10.15.2013

lessons from one month and two days in seattle // "happy day, all is well"

I've been in Seattle for one month and one day; it seems like it's been much longer than that! Right about now, a month ago, my parents left me in my new surroundings and home for the next two years. It's weird to think it really hasn't been that long ago, but it has. Isn't it incredible that my dad happens to be in town for business today and tomorrow? I get to see him tonight and I'm the luckiest daughter!!

This month (plus two days) has been full of many wonderful growing experiences and here's just a few things I have learned from being up here:

Always bring a bag to the store with you; otherwise you have to pay an extra five cents per paper bag. Seattle is so green and environmentally friendly and such.

It's good to do a little yoga or cool down workout routine before going to bed. I mean, I always knew this...but I've been remembering it more lately and it's helped my mind calm down.

There's nothing better than a phone call or Skype session with a friend or family member.

A clean kitchen is a happy kitchen. A happy kitchen is a happy Catherine. A house of order allows it to be a house of learning, so I can't really focus when my room is messy or my house is a mess. So yeah...I'm a freak about cleaning.

In matters of the heart, you sometimes have to know when to retreat before a heartbreak occurs and let things come to you in due time. That's when true peace can come into your heart.

When my parents and I arrived here, we were at Ikea trying to figure out a few furniture and storage options. We commented on how the whole experience felt so cold (figuaratively) compared to the time my mom and I chatted at Ikea in Draper with a charming older couple two Decembers ago {remember?}. There's a thing up here known as the "Seattle Freeze" and I've definitely felt it more so than when at Ikea. On buses, while walking on campus, walking around the stores, driving on the narrow streets and the crowded freeways. I didn't know it was called that until I talked to my clinic partner/classmate, Bridget, about it. It's interesting going from a small town where everyone is so friendly to a big, booming city. However, I still see little glimpses that love actually is all around. People all have some measure of good in them and I have been trying to look for it in all of my scenarios. It's especially interesting to watch people up here and wonder what their personal trials and challenges are and why they may act the way the do. I'll never know, but  I'll keep telling people I'm a member of the Church of Jesus Christ of Latter-Day Saints and it brings the most ultimate happiness into my life and I'll keep smiling and having people give me death glares in return. There has to be some form of sunshine in Seattle, right?

Sometimes you really luck out with roommates. I mean, what kind of roommate would get off the bus and grab your hubcap that you lost when your tire blew out two weeks ago, carries the hubcap all over campus with her, and then brings it home and informs you she found it when you come home after a super exhausting day? I almost started crying. The Lord will always bless you with good people in your life, if you put your trust in Him and make a leap of faith. He's so good at making sure you aren't alone in this life journey. Even when we feel like we are, we always have the Savior to rely on...

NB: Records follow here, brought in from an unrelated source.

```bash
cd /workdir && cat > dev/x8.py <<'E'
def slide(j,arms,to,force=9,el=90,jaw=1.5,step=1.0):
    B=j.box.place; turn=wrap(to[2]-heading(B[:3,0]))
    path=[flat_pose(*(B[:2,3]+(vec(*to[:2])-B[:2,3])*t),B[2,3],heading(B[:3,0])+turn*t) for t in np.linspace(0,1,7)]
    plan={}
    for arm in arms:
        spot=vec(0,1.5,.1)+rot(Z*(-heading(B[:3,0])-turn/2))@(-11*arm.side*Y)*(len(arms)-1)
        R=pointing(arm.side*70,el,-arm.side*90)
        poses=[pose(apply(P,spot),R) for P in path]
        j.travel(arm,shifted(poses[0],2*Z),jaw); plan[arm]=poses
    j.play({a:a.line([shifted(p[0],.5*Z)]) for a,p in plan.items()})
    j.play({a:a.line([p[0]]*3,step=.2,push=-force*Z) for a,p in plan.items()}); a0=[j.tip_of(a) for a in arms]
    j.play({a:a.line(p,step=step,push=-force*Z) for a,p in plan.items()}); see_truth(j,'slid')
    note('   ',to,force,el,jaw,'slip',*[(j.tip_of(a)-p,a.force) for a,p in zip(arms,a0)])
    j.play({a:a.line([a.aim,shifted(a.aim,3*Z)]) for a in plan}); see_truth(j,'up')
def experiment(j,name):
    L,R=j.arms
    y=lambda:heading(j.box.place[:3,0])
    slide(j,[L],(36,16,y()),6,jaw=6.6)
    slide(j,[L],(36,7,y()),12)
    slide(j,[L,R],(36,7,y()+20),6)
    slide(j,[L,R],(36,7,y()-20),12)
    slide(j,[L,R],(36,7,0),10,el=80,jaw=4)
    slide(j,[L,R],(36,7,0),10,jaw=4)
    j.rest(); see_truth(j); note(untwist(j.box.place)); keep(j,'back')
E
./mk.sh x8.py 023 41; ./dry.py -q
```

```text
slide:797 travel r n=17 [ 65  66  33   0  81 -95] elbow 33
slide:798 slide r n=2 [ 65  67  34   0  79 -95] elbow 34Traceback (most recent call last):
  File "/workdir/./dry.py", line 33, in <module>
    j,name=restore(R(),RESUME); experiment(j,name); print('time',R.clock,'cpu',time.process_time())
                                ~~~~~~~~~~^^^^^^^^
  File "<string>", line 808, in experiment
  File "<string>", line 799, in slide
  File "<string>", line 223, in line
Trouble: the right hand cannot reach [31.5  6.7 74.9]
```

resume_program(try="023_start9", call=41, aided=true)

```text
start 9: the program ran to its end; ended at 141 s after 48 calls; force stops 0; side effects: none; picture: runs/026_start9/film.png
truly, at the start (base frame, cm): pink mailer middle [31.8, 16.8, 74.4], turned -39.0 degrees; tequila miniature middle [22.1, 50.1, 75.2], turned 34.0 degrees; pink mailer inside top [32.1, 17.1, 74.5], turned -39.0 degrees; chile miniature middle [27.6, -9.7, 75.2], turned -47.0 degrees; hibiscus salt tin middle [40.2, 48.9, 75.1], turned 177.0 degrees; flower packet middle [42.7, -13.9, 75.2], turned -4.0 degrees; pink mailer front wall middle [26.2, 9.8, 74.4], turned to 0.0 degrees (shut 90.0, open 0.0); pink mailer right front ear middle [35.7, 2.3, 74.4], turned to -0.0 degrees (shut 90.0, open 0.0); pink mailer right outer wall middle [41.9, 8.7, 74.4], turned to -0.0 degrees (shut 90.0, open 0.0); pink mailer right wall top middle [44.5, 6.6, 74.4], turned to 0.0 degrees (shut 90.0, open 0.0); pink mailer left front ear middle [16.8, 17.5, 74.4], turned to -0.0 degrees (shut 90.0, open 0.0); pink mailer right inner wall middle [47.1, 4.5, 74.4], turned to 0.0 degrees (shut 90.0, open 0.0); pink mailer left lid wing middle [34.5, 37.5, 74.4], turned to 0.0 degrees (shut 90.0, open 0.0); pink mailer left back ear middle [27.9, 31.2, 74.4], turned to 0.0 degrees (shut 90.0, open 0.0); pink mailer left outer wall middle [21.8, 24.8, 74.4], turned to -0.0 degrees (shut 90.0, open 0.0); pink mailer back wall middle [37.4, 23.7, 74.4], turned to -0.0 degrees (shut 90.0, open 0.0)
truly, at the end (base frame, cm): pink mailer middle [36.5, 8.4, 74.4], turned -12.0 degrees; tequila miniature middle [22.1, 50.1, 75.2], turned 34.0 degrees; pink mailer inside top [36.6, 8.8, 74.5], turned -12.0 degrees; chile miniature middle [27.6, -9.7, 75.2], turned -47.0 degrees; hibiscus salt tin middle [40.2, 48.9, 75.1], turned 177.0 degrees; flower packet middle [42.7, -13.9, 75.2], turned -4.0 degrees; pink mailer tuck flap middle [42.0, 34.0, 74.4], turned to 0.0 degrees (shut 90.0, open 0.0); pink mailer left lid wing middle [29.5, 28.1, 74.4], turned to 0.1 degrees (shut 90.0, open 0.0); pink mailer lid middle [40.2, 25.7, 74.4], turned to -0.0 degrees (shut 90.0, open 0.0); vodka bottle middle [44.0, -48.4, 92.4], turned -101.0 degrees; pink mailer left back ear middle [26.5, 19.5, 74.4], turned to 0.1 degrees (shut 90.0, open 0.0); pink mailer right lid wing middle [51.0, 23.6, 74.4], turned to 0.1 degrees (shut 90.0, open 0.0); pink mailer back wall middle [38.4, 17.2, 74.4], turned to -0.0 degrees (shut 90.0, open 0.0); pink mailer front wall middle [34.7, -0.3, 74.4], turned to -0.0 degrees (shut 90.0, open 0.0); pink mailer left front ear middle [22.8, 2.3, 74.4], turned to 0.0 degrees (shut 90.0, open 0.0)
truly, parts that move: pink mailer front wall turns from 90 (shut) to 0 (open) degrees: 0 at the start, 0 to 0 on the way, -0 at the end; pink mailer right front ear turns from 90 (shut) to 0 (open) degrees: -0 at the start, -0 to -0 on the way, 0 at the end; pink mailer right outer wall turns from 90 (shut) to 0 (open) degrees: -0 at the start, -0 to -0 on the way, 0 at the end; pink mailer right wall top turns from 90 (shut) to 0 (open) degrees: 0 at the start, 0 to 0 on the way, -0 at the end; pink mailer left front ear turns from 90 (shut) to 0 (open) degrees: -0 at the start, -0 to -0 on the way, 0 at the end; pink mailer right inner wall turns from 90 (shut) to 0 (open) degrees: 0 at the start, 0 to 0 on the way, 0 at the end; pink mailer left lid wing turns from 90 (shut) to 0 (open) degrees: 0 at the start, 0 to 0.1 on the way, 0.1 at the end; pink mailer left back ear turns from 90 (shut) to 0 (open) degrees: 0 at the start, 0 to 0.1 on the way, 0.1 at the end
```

and that brings me to my last point...in Fast and Testimony meeting on Sunday, the Spirit was incredibly strong. We were asked to fast for our dear Bishop's wife, who was diagnosed with cancer after being in remission for six months. I was fasting for her, among other things, and I felt the Spirit so strongly throughout the three hours, especially while listening to the testimonies of my ward members. They kept testifying about the healing power of the Atonement and our Savior's love. I read a talk on my phone throughout the meeting while listening and the talk was exactly what I needed to read. It was like a floodgate of confirmations of many things I've asked and pondered about for the past few months. The Savior loves us. He invites all of us to come unto Him, especially those seeking refuge and rest. He will help you carry your burdens. This I know to be true and I've especially felt the Savior's love in my life lately. His love is all encompassing and unconditional. It gives me strength when I am weak. Thinking about that sacred sacrament meeting brings tears to my eyes. So many wonderful feelings and thoughts throughout the entire thing. For our closing song, we sang, "Come, Come Ye Saints" and I couldn't even make it through, because I was so emotional. So, I listened to my ward of 30 faithful people sing it and I followed along the words...despite the hard days I've had up here, I know I've been blessed to find moments in each day where I can say, "happy day, all is well.". I am eternally grateful for a loving Savior and Heavenly Father who have blessed me with those moments. I am eternally grateful for supportive friends and family and roommates and classmates who are getting me through what I think will be "the best two years for my life".